Weighing the Benefits of Quantities, Streaks, and Trends

People put a lot of weight on numbers, especially those that show significance in terms of accomplishment:

  1. 100 days in political office;
  2. 10,000 followers for a social media influencer;
  3. 100,000 likes for a viral post on the worldwide web;
  4. 1,000,000 units sold;
  5. 1 billion customers served by a fast-food chain.

But as much as we pay a lot of attention to quantity, we seem to pay less notice to quality.

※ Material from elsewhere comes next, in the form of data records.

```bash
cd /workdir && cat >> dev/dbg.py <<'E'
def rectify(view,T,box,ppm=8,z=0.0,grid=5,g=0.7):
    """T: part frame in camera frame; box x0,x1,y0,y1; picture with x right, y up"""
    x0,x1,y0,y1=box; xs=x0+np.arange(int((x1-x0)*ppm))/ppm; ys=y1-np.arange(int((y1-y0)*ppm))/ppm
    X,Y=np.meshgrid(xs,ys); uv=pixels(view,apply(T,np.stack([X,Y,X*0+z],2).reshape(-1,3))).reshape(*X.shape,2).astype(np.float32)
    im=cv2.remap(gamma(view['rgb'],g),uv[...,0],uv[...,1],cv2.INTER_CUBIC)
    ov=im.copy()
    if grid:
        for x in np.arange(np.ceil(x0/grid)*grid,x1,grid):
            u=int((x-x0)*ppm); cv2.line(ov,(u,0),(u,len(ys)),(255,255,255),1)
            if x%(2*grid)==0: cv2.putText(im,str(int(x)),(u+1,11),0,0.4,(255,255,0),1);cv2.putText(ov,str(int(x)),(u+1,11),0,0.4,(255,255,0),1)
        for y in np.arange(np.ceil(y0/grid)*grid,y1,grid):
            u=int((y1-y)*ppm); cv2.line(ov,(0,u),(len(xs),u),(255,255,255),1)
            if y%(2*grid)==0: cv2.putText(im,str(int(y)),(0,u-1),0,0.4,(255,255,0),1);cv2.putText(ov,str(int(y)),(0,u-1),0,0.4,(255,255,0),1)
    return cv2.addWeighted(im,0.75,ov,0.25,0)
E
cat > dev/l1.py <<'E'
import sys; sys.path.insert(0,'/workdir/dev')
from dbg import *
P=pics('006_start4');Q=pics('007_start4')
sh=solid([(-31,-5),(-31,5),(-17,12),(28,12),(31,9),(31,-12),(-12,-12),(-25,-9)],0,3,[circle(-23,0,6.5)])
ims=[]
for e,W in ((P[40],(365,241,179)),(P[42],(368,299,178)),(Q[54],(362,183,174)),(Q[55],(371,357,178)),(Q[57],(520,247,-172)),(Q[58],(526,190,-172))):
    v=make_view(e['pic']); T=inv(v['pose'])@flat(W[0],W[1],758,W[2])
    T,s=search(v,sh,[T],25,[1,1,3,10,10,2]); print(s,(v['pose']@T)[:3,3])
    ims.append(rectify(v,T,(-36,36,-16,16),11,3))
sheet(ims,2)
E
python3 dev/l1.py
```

  1. What percentage of constituents were satisfied with the politician’s performance during his 100 days in office?
  2. How frequent did followers visit the social media influencer’s website?
  3. How many likes did the viral post author get for his other posts? 
  4. How many of the 1,000,000 units sold were defect-free or without complaints from buyers?
  5. How many of the billion customers served were satisfied with the fast-food’s service? 

We seem to have it in our human nature to celebrate quantity over quality.   

Maybe it’s because quantity is easier to grasp and recognise. 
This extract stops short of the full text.